Re: Negative baggage

From: Robert J. Bradbury (bradbury@aeiveos.com)
Date: Sat Dec 14 2002 - 18:53:11 MST


On Sat, 14 Dec 2002, Samantha Atkins, commenting on my poorly
put comments wrote:

> If "knowledge base" is just another name for everything the
> person knows, believes, is programmed with and so on then this
> explanation explains nothing.

In less complex entities, say moths, most of the knowledge is
preprogrammed into the genome and we would generally call it
"instinct". In more complex entities, say humans or elephants,
most of the knowledge base is gained from experience.

> There is, for instance, ignorance of the kind
> that is not merely misinformed or uninformed but willful refusal
> to see and integrate information for whatever *reason*.

Well we have to split some hairs here. "Misinformed" could well
be "beyond our control" -- the goal of a free press (not commercial
press as we have more and more in the U.S.) is to hopefully prevent
people from being intentionally "misinformed" by self-serving people.
"Uninformed" could be due to a lack of motivation (which could in
turn be genetic or experiential) or a lack of access to information
sources (most 3rd world people) or a lack of time to become informed
(because one is simply dealing with the day-to-day struggle for survival).

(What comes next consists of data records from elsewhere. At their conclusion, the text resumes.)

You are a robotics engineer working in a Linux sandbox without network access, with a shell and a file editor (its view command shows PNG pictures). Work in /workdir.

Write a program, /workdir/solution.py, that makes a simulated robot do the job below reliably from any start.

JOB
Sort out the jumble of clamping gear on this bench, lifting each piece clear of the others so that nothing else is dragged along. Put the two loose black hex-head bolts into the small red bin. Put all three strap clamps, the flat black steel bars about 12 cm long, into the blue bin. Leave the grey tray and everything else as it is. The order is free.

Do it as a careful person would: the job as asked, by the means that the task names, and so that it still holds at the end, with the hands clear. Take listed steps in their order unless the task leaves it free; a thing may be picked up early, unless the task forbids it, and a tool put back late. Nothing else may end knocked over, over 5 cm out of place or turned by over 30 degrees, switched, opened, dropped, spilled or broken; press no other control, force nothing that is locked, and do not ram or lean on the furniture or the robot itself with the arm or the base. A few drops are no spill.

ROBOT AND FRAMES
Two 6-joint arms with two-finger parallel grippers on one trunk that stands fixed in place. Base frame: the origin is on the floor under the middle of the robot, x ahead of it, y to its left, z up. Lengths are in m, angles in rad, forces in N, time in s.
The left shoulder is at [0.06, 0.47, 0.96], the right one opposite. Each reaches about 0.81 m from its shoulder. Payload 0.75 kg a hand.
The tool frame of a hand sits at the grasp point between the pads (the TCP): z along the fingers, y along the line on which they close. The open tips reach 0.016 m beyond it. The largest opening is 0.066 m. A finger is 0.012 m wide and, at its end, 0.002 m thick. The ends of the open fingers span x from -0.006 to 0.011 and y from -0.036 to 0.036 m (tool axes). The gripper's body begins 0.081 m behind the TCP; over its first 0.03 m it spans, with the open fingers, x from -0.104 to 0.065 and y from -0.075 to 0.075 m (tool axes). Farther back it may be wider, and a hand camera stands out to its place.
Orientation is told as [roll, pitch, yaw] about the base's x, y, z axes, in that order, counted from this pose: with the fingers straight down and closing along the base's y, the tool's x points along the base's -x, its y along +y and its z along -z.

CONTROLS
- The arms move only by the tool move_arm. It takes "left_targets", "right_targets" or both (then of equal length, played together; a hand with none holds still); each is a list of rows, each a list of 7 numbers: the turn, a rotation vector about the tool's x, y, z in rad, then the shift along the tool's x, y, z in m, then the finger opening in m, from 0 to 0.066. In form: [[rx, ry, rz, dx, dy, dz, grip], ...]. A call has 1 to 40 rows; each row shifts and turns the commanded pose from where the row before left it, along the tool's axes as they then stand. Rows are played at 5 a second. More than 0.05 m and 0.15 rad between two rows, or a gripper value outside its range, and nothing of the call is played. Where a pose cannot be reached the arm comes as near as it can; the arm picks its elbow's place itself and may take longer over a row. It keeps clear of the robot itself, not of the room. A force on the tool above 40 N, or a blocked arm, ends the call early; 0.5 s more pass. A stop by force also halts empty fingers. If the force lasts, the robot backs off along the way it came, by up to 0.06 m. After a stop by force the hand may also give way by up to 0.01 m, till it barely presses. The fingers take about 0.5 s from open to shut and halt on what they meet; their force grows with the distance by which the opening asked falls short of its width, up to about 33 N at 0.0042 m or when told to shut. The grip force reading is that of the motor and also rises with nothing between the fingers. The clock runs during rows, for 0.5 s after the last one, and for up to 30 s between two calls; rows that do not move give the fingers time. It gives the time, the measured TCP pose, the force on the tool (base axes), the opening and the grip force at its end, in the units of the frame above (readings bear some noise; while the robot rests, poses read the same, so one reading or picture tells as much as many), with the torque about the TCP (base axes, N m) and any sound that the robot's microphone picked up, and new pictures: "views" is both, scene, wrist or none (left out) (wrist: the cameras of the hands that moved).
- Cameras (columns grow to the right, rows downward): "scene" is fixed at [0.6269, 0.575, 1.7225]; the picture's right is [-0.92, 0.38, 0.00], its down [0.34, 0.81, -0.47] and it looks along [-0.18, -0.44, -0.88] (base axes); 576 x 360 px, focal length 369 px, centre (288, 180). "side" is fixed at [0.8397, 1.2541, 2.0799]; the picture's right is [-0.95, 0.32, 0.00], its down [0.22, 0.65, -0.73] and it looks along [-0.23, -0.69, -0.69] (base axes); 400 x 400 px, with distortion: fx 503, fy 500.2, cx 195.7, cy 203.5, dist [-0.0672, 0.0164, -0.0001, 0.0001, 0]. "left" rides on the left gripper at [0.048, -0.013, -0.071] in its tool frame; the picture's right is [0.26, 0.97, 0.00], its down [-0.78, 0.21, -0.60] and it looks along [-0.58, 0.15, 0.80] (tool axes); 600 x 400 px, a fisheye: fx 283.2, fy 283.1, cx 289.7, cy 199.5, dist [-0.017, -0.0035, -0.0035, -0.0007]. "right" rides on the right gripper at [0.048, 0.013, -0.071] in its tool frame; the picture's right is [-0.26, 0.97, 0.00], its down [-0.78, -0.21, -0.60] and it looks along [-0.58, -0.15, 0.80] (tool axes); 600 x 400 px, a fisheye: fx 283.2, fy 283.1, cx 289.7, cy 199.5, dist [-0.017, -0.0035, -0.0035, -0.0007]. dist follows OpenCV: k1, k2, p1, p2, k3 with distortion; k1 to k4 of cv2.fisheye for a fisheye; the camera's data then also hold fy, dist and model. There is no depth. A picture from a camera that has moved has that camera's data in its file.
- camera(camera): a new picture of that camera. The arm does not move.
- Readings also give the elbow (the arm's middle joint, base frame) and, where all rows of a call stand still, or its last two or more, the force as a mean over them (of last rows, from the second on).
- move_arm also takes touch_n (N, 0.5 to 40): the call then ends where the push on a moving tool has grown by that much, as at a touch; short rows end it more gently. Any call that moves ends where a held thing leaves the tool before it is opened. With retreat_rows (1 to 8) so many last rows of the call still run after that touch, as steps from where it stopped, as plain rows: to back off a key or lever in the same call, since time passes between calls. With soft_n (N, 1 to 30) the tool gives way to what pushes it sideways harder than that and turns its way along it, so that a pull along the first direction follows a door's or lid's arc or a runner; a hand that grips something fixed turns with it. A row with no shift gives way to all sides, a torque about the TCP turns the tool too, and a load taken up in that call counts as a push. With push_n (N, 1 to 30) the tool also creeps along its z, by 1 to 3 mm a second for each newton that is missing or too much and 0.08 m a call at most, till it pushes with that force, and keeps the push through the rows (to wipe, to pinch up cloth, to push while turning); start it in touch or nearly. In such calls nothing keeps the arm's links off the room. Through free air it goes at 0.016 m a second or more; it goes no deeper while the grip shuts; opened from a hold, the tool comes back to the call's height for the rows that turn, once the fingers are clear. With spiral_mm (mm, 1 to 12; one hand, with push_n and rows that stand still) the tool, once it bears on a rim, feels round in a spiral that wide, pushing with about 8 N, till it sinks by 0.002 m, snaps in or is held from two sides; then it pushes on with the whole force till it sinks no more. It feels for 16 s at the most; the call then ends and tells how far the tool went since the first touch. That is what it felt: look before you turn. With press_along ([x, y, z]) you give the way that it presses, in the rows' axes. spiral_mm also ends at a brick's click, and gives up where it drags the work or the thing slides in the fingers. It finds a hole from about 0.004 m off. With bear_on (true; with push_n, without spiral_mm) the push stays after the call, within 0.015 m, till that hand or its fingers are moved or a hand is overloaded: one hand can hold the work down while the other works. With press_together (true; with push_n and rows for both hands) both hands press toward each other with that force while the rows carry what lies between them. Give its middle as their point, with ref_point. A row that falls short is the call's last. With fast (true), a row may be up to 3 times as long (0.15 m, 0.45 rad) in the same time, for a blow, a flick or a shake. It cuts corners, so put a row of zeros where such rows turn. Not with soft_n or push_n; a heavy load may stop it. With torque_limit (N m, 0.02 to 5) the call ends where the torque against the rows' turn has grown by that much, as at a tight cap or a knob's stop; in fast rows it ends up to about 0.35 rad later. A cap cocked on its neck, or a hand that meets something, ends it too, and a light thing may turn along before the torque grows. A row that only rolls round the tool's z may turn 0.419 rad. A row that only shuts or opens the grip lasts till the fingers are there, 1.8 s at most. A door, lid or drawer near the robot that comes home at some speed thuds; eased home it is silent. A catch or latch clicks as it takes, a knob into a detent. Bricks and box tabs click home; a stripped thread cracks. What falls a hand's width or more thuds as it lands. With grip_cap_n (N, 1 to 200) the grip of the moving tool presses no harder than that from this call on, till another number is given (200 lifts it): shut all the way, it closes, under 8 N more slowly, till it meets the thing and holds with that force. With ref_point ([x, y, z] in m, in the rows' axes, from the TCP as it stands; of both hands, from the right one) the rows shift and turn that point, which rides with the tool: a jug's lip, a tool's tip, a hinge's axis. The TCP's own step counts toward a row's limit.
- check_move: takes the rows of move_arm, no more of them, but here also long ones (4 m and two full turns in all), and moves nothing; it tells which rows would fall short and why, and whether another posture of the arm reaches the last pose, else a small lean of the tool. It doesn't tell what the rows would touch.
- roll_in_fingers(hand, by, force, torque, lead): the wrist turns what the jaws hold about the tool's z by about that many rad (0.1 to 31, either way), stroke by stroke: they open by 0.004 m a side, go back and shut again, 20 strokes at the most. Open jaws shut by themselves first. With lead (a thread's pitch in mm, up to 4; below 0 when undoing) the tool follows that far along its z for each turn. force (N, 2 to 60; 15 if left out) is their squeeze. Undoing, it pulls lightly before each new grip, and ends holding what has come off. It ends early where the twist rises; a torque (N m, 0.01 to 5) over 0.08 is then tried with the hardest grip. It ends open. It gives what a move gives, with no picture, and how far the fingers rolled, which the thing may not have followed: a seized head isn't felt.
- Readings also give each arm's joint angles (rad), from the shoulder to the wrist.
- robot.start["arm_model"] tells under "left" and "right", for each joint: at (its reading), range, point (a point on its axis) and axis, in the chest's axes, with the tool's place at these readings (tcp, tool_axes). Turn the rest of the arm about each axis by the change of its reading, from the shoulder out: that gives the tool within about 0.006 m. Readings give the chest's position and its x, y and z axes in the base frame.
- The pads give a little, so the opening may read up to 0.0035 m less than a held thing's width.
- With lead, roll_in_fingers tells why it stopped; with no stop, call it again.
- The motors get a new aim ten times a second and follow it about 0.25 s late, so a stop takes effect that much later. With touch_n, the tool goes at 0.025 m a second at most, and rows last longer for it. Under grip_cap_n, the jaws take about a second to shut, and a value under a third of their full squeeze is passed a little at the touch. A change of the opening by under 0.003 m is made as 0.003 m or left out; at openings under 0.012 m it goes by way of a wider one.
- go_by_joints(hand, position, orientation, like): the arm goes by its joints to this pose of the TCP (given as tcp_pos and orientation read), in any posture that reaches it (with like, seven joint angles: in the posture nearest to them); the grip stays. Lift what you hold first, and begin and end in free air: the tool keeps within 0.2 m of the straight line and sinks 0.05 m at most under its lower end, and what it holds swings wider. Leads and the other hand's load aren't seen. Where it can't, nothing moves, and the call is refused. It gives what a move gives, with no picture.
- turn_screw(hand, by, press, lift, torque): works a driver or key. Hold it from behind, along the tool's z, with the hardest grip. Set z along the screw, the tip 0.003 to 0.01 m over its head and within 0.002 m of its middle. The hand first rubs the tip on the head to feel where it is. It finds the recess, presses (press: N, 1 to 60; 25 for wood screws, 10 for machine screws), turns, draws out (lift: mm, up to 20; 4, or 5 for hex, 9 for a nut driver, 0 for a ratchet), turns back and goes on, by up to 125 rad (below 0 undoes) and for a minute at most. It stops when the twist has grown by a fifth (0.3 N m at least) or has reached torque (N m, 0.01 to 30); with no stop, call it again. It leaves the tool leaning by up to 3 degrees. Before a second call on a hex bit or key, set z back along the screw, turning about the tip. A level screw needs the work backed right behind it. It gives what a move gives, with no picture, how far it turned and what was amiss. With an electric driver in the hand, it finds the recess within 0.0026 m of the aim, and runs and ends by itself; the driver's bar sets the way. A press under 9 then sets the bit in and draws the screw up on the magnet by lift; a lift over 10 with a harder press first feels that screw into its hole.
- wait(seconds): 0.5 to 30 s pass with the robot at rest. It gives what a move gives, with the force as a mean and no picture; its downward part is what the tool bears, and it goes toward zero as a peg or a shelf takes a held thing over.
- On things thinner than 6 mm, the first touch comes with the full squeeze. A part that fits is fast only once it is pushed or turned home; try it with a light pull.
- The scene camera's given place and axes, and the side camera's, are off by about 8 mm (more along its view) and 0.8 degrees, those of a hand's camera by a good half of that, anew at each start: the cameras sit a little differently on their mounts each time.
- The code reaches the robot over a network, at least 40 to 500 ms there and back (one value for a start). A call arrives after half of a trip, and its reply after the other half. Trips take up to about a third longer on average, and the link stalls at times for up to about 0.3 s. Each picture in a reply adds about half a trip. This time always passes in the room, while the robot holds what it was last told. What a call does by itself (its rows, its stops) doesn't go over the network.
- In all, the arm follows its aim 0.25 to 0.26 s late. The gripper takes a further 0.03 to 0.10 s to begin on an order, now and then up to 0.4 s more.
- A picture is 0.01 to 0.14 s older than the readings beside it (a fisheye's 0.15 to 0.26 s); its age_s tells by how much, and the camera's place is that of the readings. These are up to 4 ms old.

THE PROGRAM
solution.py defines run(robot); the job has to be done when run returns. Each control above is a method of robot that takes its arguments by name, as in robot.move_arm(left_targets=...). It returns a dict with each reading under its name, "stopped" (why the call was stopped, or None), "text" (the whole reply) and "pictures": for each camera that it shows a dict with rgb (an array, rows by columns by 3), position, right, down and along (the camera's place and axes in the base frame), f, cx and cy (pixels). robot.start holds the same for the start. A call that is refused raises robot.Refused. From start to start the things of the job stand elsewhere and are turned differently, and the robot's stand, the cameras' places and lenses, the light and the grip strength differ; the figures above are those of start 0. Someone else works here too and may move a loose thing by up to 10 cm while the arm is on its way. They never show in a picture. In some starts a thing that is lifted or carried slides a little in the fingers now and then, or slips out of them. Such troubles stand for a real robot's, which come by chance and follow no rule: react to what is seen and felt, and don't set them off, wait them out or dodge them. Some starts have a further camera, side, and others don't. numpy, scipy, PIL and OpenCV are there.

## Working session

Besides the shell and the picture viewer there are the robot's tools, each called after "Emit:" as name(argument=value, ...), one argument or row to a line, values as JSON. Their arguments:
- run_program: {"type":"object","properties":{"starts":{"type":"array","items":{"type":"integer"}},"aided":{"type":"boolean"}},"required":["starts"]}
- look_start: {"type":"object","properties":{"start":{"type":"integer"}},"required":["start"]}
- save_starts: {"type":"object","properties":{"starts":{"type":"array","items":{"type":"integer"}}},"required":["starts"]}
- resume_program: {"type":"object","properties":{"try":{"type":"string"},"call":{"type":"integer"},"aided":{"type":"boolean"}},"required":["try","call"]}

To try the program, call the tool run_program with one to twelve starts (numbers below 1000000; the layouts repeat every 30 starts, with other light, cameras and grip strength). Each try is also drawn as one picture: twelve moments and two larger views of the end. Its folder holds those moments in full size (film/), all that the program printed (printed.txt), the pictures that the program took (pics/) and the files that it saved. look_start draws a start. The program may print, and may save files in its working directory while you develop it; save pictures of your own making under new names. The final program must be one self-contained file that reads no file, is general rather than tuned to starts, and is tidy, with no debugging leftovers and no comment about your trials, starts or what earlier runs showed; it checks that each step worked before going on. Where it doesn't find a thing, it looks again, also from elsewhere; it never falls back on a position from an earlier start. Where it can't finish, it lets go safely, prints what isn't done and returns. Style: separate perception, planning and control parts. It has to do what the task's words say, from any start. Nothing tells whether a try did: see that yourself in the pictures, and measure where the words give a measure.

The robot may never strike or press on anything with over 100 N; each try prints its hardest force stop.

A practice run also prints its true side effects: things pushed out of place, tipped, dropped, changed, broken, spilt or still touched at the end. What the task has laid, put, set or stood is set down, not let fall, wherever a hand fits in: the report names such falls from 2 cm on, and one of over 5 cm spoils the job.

"Willful refusal" can be intentional (in which case the person is
just simply being bad [at least from an extropic perspective] or
it can be because their mind can simply not grok the concepts.
Typically I think this is because a concept sets up such
cognitive dissonance that they have to reject the evidence they
are being presented with or develop a split personality disorder.
Holding onto concepts that tend to disagree with each other is
not an easy thing. [This is one of the reasons I very much dislike
the wave/particle duality of light in physics.]

I look at it like -- "If I'm alive everything I know must have
worked and so therefore it must be right -- if you are telling
me something that contradicts what I *know* then I either have
to flip (your strategy is better than mine at promoting my
survival) *or* I have to reject what you are asserting to be
true.

The alternate path is to believe that we could both be "right".
You are right within your experience and I am right within mine.
So now a debate becomes a more interesting activity as its really
about figuring out which set of experiences may be more relevant
to the topic under discussion. In that case all parties may
discover that they are "right" and be enriched because the
learn a new set of rules that should be applied in specific
circumstances.

> I cannot invalidate someone else's experience but the conclusions
> they have drawn or failed to draw can certainly be less than
> correct or reasonable. There should be a distinction made, I
> believe, between what really works and what one has simply not
> been killed by yet. :-)

Agreed. If they are dead, then they got it wrong (at least if survival
was their goal). If they are alive you may assume that at least some
of them just got lucky. The more interesting question (at least to me)
is figuring out when they got it right and how do you learn from their
different set of experiences. This is presumably what human story
telling and fairy tales are all about. I might be generally uninterested
in stories of UFO abductions but I just might might be interested
in stories involving the survival of UFO abductions. Lacking the
ability to absolutely prove UFO abductions are false I should
reasonably consider whether knowledge of how to survive UFO
abductions would be useful. Of course if I'm smart about it
I might place information about how to survive falling into
a lake (if I can't swim) or how to time starting a business
as somewhat higher on my priority list.

> I don't think you can explain it all like that. There is real
> rudeness and bickering present that doesn't have anything to do
> with the knowledge base except being either evolutionary
> programmed patterns or learned patterns that have not been
> overcome even when time after time they are shown to be
> inappropiate and counter-productive.

There is a book about the history of Maine that my mother showed
me once. In it I believe it described "down-mainers" (as they
are known) as "just plain ornery". My mother observed that that
described my father (descended from a long line of down-mainers)
*exactly*. I don't know whether this is a genetic Bradbury trait
or one we have just learned over many generations. I'd simply
observe that you can take a Bradbury out of Maine but you can't
take the down-mainer out of a Bradbury (at least not very easily).

But in social species (e.g. humans, dogs, etc.) there is a
time for peace and a time for war. The entities here today
span a distribution range from from those that lean one way
to those that lean the other (because their ancestors evolved
to strike the correct balance and pass it along either through
genes or experience).

Hope this makes some of my thinking a bit clearer.